Despite incremental improvements in the U.S. economic situation — including the inflation rate reaching a two-year low in June — American views of the state of the economy remain quite negative, new polling by the Economist/YouGov finds.
Nearly half of Americans (47%) believe the U.S. is currently in recession; an additional 21% say a recession is very or somewhat likely in the next year. Republicans (66%) are more than twice as likely as Democrats (31%) to say we're currently in a recession. Another 21% of Americans think a recession within the next 12 months is very (3%) or somewhat (18%) likely. (Economists say we are not in a recession and are less sure than they once were that one is imminent.)
Most Americans (57%) say that "the prices of goods and services you buy" is the best measure of how the national economy is doing. Far fewer name "the unemployment rate and jobs report" (15%), "your personal finances" (10%), or "the stock market index" (6%).
While the number of jobs has increased since 2021, and the number of jobs has gone up in every month during that span, just 38% of Americans — including 47% of Democrats and 30% of Republicans — say that the number of jobs is increasing. Meanwhile, 23% say it's decreasing and 38% say it's staying the same.
Unemployment is viewed as a very or somewhat serious national problem by 60% of Americans. But when asked to say which is a more important problem — unemployment or inflation — Americans choose inflation by 53% to 4%; 37% say the two are equally important problems.
Just 15% of Americans expect inflation to drop in the next six months; 43% expect it will be higher in six months than it is today and 26% expect it will be the same.
President Joe Biden's approval rating is virtually unchanged from last week: 39% strongly or somewhat approve of his job performance. The share who approve of his handling of jobs and the economy is 41%, also nearly unchanged. Approval of his handling of inflation/prices, however, has dropped 4 percentage points in the last week, to 29% approving from 33% approving. Among Republicans, 93% strongly or somewhat disapprove, up from 80% two months before — an increase of 13 percentage points during a period when monthly reports showed price increases were slowing.
See the toplines and crosstabs from the Economist/YouGov poll conducted on July 8 - 11, 2023 among 1,500 U.S. adult citizens.

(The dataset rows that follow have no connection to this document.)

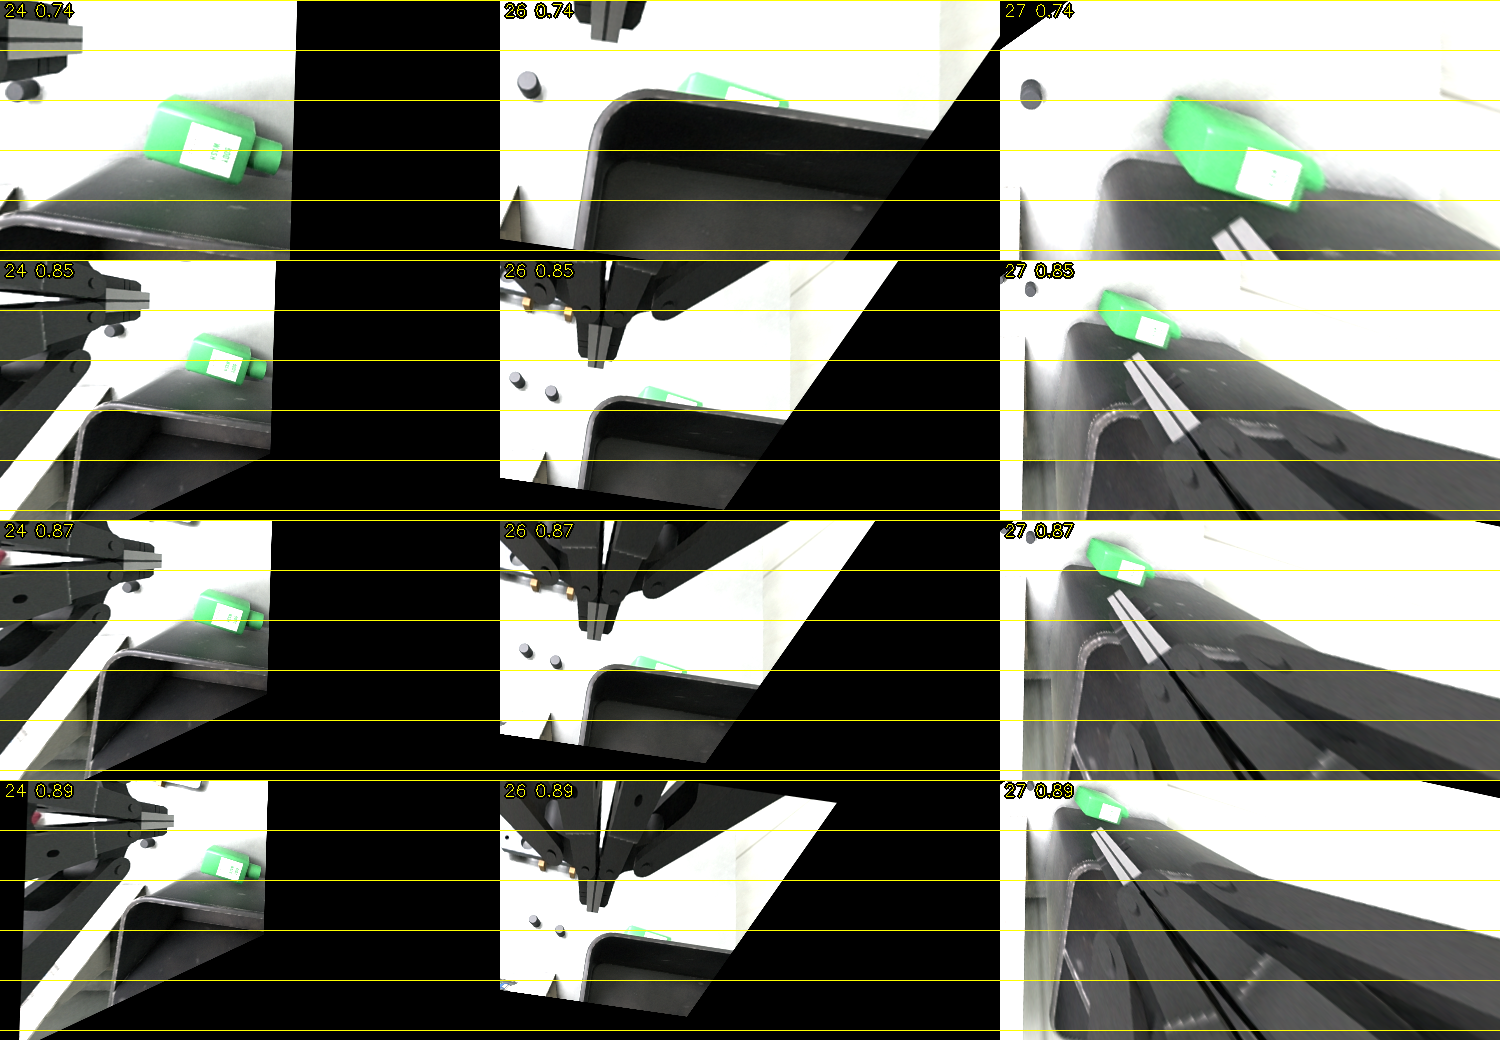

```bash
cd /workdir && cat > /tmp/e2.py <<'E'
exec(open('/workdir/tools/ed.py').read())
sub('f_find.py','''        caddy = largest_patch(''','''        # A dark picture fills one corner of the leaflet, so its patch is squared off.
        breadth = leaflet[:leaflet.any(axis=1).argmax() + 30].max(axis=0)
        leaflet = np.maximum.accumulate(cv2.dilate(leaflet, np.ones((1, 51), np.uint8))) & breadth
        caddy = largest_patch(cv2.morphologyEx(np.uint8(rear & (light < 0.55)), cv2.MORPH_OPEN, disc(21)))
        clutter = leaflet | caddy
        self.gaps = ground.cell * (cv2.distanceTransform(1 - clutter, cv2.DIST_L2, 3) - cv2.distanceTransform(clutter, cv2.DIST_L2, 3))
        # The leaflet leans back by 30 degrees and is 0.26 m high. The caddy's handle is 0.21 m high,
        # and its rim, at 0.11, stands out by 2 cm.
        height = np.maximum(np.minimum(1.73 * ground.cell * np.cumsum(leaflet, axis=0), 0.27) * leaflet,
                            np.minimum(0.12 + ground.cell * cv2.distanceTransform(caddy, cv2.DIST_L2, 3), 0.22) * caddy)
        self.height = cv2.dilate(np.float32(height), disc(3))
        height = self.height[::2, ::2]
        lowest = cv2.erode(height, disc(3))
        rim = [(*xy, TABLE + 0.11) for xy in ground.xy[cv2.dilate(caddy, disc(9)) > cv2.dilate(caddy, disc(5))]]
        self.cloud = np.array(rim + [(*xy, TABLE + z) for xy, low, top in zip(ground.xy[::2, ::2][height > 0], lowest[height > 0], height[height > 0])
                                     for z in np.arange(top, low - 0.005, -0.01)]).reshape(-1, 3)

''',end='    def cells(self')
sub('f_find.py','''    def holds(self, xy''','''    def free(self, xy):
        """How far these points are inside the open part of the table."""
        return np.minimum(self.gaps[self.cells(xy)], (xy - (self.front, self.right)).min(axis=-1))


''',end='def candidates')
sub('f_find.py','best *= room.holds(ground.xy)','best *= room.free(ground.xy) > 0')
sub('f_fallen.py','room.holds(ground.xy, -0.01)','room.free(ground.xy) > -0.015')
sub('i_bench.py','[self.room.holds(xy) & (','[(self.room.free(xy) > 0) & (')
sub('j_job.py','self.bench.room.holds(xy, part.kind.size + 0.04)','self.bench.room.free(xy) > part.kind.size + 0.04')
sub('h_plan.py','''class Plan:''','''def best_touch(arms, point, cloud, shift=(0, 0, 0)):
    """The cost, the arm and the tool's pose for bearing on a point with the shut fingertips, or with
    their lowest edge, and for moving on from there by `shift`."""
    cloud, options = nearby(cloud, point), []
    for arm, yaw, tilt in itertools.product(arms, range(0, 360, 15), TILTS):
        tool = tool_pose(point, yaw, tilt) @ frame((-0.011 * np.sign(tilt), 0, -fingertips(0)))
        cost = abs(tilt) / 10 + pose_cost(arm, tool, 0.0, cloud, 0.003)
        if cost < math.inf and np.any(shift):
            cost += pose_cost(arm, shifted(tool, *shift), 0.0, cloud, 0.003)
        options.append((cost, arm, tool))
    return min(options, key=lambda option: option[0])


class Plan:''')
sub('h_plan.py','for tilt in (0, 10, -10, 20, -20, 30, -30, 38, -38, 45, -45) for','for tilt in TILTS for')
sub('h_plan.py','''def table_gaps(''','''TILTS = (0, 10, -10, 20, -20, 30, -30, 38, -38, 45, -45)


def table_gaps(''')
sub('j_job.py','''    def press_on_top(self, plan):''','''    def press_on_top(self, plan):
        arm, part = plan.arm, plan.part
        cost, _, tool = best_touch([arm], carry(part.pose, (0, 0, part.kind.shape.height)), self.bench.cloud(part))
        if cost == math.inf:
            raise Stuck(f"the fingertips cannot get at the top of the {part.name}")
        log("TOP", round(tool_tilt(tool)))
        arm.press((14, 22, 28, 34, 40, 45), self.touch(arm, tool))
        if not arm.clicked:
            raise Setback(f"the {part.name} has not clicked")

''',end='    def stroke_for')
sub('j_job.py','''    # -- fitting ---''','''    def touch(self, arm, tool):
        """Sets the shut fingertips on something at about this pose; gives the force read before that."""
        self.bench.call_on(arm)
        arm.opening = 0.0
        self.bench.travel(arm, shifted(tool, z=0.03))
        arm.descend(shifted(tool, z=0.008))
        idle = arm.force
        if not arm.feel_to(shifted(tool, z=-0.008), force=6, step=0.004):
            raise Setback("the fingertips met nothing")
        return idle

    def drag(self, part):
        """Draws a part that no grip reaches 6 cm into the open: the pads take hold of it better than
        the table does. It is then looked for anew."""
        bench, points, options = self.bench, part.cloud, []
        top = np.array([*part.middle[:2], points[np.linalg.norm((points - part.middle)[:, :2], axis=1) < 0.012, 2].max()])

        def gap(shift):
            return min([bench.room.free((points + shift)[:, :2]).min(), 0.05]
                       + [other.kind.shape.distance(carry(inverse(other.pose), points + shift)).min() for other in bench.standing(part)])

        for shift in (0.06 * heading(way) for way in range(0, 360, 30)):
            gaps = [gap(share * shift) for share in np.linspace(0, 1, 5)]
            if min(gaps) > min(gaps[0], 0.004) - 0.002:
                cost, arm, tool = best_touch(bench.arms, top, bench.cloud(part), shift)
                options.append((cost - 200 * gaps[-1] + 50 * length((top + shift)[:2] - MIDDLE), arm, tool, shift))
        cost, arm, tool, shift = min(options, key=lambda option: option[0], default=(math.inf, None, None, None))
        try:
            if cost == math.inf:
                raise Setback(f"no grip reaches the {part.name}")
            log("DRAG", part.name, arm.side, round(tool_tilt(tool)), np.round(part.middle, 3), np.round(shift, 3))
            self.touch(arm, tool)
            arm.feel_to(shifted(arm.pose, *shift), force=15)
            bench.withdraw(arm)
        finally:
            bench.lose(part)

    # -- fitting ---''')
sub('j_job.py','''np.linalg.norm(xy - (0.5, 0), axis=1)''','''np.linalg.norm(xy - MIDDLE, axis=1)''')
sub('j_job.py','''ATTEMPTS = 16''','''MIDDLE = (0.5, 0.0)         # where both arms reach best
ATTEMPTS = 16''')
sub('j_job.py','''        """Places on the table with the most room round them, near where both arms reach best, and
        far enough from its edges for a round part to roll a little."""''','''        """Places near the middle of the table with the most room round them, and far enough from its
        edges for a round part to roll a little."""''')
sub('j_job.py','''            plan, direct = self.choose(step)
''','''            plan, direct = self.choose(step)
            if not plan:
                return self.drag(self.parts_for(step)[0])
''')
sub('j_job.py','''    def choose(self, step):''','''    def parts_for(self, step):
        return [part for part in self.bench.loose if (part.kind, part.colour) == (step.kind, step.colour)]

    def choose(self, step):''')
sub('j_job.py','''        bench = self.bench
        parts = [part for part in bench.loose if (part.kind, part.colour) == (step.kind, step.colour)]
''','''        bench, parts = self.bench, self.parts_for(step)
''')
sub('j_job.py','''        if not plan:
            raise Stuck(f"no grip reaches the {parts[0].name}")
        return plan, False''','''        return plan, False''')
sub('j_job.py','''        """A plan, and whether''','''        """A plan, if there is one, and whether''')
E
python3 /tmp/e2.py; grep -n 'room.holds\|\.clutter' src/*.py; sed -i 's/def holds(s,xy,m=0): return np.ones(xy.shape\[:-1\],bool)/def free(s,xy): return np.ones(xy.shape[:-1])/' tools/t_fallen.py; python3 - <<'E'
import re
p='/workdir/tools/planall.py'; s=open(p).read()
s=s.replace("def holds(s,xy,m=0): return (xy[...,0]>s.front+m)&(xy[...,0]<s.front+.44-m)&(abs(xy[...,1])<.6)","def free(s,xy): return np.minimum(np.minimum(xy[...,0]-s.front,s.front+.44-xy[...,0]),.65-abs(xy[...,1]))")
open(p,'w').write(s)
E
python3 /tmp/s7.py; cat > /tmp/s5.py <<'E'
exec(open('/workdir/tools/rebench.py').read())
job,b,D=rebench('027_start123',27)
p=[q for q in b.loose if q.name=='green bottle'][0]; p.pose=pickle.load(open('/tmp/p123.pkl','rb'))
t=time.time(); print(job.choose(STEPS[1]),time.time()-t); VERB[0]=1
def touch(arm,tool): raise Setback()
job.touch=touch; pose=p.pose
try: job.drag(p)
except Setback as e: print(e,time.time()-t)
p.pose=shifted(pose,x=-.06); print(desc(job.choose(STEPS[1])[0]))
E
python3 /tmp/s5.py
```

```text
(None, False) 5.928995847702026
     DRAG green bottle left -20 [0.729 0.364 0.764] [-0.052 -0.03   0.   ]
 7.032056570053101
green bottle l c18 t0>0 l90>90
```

Methodology: Respondents were selected from YouGov’s opt-in panel using sample matching. A random sample (stratified by gender, age, race, education, geographic region, and voter registration) was selected from the 2019 American Community Survey. The sample was weighted according to gender, age, race, education, 2020 election turnout and presidential vote, baseline party identification, and current voter registration status. Demographic weighting targets come from the 2019 American Community Survey. Baseline party identification is the respondent’s most recent answer given prior to November 1, 2022, and is weighted to the estimated distribution at that time (33% Democratic, 31% Republican). The margin of error for the overall sample is approximately 3%.